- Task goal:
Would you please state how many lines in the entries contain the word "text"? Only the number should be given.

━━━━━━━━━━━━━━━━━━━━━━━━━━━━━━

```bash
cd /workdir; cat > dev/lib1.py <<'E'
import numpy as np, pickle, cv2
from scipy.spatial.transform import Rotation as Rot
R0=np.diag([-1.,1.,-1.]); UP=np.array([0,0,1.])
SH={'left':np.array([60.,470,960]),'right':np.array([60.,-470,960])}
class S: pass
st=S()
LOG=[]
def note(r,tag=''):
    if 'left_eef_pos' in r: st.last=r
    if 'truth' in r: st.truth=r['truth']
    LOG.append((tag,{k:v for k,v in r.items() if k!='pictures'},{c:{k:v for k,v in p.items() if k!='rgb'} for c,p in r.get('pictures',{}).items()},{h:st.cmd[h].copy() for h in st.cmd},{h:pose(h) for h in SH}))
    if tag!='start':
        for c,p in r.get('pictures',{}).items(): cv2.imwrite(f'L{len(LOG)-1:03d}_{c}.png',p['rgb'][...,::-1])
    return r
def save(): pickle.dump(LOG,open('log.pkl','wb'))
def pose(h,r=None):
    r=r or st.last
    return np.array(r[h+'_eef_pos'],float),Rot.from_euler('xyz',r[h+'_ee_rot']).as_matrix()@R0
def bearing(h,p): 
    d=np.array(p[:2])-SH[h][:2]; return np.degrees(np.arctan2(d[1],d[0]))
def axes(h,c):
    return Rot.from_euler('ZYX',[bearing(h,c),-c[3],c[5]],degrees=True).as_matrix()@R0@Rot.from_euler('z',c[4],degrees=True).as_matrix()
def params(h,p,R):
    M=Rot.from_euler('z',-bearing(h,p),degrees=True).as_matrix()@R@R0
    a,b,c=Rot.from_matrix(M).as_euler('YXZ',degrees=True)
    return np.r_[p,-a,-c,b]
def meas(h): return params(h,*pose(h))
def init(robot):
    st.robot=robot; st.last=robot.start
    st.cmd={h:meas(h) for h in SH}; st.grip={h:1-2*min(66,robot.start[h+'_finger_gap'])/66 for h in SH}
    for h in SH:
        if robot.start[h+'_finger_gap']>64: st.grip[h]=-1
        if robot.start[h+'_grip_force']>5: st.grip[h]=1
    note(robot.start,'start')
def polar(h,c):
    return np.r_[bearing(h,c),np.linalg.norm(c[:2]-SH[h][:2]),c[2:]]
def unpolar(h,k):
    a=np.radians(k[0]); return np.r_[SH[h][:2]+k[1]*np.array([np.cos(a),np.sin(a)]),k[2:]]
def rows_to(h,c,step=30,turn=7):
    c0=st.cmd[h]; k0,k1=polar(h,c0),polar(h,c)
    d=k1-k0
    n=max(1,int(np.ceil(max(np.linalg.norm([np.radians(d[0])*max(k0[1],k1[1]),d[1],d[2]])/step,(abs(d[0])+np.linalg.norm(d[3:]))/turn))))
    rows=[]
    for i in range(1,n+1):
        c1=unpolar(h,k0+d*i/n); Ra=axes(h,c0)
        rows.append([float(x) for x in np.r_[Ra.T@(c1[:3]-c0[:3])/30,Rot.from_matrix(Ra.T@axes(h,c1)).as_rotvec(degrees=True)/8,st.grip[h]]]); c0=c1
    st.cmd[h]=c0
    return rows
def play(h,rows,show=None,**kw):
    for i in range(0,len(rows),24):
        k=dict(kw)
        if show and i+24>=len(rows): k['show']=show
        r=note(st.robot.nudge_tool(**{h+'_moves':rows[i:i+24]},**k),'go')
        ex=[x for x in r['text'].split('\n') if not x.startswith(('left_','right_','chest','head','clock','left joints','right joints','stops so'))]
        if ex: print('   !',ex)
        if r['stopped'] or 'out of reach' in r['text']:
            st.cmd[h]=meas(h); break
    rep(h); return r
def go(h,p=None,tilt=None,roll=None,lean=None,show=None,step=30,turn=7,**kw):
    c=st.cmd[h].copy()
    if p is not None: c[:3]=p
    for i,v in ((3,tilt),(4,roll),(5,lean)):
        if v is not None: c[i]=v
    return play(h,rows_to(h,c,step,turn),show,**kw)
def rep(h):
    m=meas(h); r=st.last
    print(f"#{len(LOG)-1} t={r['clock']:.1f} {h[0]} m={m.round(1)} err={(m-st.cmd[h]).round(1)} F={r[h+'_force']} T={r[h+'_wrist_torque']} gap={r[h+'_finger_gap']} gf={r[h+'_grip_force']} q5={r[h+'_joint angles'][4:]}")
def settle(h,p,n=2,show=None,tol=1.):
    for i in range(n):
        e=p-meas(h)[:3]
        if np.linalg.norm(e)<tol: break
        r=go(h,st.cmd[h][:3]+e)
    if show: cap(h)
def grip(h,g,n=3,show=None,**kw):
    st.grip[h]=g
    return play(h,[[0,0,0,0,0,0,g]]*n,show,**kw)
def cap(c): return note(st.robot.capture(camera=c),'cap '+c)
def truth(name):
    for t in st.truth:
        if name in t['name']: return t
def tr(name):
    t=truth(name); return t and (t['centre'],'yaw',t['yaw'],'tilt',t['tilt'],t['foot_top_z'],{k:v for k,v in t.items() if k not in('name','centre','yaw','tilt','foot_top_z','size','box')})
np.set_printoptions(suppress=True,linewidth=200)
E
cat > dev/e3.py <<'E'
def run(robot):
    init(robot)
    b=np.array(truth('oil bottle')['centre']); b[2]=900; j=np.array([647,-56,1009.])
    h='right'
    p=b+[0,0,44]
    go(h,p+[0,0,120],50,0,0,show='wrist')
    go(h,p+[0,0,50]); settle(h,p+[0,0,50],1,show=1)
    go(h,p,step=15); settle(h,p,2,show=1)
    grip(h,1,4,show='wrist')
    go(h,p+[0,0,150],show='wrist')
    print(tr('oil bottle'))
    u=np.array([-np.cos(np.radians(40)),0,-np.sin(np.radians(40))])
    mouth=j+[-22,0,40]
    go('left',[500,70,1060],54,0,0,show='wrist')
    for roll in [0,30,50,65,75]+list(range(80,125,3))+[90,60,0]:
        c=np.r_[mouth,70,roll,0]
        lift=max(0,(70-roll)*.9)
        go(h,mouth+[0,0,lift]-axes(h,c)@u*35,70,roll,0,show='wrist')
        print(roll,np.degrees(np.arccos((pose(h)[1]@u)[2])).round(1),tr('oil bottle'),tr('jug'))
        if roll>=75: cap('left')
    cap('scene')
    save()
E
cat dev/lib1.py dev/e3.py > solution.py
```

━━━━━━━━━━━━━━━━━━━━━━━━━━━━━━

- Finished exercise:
2